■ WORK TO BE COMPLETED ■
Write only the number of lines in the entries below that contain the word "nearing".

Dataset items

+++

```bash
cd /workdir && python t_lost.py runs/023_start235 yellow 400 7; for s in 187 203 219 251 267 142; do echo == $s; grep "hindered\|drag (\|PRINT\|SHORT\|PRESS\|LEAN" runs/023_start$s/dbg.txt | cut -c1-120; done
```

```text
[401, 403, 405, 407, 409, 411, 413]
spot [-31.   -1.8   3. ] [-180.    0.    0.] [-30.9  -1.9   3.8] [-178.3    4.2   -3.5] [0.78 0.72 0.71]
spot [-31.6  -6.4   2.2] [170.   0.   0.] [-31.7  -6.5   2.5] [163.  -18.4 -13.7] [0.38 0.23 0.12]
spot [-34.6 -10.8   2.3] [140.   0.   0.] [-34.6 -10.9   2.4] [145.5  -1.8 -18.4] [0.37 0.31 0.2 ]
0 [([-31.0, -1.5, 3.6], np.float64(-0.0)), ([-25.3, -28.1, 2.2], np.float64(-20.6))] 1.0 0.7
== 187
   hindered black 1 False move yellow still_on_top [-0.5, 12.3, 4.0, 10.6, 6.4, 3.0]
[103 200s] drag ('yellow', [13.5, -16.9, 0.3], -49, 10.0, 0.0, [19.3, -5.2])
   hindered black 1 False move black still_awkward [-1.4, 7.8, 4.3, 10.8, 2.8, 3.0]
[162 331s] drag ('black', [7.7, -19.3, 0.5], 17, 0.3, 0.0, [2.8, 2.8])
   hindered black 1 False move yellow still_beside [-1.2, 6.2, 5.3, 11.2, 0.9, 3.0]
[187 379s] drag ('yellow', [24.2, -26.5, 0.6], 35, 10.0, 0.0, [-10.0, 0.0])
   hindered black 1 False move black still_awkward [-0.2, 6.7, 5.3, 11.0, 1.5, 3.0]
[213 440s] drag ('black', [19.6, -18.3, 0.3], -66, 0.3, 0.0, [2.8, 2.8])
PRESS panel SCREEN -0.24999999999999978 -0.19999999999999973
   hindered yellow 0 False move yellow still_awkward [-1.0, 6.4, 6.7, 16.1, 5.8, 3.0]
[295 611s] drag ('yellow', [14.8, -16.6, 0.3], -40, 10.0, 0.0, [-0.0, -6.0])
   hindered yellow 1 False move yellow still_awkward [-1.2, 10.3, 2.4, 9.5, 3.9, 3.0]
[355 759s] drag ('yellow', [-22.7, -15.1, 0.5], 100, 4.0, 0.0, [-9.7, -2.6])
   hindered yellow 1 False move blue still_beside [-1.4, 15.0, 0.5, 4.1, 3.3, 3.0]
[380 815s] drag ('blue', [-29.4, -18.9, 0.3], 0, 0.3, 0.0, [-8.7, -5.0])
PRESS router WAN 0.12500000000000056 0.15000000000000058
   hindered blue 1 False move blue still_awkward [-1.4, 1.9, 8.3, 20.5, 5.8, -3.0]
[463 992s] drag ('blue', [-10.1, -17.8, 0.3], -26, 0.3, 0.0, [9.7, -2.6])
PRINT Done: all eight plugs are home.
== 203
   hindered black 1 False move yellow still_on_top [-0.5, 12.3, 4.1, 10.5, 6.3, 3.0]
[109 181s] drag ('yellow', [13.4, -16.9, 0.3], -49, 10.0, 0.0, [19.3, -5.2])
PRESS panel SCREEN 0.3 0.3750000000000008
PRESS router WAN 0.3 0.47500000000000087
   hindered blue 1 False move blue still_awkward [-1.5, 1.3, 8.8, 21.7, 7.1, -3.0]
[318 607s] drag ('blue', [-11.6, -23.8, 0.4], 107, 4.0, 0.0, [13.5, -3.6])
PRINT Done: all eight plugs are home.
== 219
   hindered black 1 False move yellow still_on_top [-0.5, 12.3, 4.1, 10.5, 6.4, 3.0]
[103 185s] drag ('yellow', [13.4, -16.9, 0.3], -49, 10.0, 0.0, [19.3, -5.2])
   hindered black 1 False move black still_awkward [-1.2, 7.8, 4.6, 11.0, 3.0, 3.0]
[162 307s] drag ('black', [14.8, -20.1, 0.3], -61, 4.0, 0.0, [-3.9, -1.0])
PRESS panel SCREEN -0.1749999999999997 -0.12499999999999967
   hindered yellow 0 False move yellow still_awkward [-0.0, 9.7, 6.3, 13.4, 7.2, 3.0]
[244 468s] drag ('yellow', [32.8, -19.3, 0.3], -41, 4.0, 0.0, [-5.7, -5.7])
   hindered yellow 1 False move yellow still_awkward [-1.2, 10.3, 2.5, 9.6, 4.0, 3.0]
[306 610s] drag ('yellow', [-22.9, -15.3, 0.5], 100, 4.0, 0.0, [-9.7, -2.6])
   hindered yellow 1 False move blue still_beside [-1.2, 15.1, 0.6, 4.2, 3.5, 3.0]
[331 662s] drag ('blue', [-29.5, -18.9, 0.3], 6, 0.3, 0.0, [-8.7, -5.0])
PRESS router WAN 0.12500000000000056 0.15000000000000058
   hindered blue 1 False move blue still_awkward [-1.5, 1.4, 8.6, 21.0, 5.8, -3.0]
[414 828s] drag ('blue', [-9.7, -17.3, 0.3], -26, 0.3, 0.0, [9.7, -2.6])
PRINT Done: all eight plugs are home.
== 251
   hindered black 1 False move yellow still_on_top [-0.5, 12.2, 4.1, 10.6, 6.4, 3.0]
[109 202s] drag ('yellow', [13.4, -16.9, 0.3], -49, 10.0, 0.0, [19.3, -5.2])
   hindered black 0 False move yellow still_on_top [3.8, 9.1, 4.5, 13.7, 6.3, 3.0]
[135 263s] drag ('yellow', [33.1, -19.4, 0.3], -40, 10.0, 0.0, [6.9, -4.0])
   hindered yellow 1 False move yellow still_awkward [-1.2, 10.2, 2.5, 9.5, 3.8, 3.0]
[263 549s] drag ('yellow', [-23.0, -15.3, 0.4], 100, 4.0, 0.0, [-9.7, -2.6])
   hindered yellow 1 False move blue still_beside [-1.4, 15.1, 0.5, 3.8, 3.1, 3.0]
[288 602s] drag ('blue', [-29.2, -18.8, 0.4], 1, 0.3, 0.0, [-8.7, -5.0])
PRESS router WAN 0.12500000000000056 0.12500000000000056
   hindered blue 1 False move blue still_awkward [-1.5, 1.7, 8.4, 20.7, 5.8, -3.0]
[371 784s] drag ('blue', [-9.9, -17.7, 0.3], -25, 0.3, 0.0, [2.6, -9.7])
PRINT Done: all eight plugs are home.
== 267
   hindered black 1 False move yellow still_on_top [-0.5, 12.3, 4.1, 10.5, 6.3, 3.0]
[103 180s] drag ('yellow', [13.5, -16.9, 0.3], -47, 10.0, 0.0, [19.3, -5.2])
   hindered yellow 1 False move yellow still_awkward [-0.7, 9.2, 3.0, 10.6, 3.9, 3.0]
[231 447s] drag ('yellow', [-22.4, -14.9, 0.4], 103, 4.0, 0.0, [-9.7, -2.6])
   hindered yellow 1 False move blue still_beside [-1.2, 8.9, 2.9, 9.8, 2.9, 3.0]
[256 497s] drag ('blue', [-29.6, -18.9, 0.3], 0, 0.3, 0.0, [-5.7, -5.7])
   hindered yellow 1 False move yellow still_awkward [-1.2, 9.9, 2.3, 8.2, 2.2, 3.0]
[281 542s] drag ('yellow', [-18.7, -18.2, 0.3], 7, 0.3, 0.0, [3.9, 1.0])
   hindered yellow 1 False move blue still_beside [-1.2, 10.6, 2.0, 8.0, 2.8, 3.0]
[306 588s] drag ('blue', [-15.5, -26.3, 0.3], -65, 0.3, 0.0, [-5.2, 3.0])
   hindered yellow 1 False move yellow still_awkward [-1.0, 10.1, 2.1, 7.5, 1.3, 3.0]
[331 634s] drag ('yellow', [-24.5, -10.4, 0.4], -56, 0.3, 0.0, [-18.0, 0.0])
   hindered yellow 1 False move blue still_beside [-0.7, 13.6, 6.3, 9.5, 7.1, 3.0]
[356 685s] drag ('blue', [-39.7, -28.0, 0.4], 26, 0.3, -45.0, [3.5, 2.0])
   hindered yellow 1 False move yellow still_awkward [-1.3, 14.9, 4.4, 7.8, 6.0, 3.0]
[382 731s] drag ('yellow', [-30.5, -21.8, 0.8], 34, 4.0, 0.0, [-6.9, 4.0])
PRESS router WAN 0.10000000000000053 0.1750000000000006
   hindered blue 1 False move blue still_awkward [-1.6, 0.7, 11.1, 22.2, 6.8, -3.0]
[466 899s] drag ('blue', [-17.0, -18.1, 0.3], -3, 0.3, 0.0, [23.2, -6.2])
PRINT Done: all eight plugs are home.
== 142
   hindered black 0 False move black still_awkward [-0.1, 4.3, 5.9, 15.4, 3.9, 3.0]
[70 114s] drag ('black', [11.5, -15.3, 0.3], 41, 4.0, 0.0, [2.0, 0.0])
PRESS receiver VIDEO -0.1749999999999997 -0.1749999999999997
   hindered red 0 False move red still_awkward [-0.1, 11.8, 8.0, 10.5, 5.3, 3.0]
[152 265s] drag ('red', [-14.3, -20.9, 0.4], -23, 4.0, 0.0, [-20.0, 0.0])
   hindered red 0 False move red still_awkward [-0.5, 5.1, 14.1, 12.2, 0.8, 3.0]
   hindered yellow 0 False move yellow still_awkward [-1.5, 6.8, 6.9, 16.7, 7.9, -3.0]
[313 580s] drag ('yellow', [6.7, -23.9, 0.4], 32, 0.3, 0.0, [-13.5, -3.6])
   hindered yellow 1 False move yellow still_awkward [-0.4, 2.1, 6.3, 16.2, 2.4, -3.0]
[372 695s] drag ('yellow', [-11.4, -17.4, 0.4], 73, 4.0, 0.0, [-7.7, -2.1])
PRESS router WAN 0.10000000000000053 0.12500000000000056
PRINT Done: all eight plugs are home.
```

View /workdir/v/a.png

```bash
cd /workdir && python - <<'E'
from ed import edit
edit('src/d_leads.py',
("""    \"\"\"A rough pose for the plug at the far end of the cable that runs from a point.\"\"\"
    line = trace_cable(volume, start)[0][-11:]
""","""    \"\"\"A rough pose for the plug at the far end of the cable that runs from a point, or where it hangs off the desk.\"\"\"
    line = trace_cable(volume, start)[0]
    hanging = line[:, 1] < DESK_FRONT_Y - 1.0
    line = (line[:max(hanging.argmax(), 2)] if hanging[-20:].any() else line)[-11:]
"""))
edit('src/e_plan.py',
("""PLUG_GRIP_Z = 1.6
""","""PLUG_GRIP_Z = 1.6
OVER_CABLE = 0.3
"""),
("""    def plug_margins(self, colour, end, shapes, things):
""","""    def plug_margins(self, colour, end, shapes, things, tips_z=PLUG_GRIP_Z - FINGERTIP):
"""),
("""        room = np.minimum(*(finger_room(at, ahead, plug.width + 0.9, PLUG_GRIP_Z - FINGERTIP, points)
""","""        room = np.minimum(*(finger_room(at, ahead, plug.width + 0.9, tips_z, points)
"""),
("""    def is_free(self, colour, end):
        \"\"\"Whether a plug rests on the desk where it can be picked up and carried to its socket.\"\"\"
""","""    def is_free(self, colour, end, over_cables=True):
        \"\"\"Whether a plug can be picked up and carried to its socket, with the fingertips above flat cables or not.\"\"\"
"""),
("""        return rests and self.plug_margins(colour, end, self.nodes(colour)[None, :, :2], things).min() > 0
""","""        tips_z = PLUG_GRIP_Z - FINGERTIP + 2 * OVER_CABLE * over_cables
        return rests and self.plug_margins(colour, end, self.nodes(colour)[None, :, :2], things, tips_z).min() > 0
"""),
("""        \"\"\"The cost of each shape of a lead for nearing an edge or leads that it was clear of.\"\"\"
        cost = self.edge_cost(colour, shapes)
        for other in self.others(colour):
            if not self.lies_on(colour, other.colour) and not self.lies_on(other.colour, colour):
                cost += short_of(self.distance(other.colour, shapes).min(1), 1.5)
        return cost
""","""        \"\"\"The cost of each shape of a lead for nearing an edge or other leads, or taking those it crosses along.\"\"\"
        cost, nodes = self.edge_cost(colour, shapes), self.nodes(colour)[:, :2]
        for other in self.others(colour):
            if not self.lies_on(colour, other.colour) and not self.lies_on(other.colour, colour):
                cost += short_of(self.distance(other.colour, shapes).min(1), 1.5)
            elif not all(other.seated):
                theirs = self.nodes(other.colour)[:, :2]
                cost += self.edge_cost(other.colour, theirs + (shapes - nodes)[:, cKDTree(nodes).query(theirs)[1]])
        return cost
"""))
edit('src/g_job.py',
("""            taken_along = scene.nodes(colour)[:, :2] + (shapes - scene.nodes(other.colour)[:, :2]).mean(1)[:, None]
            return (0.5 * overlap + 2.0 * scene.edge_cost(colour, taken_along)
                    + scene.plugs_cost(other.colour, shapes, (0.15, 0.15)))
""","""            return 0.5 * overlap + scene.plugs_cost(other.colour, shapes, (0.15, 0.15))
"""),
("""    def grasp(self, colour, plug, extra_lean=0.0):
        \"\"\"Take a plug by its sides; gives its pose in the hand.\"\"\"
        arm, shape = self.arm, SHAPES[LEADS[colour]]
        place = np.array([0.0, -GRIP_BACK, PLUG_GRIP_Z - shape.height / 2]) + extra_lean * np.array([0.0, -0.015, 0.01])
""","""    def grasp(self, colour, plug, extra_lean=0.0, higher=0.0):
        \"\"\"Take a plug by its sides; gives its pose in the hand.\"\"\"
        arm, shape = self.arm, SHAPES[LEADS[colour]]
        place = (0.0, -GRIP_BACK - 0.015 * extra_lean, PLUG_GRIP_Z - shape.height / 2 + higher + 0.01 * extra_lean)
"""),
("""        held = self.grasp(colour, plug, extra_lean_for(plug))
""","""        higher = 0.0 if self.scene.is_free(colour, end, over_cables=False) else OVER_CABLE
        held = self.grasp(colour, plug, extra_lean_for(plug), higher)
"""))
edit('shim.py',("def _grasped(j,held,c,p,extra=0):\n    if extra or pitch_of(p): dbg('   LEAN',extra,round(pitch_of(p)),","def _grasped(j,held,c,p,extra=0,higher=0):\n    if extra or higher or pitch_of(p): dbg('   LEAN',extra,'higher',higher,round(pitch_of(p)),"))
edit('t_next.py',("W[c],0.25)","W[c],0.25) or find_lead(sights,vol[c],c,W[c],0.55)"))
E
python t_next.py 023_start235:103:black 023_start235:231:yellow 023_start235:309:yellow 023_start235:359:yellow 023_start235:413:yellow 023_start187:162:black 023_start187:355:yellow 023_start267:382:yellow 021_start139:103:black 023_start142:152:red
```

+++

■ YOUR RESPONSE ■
2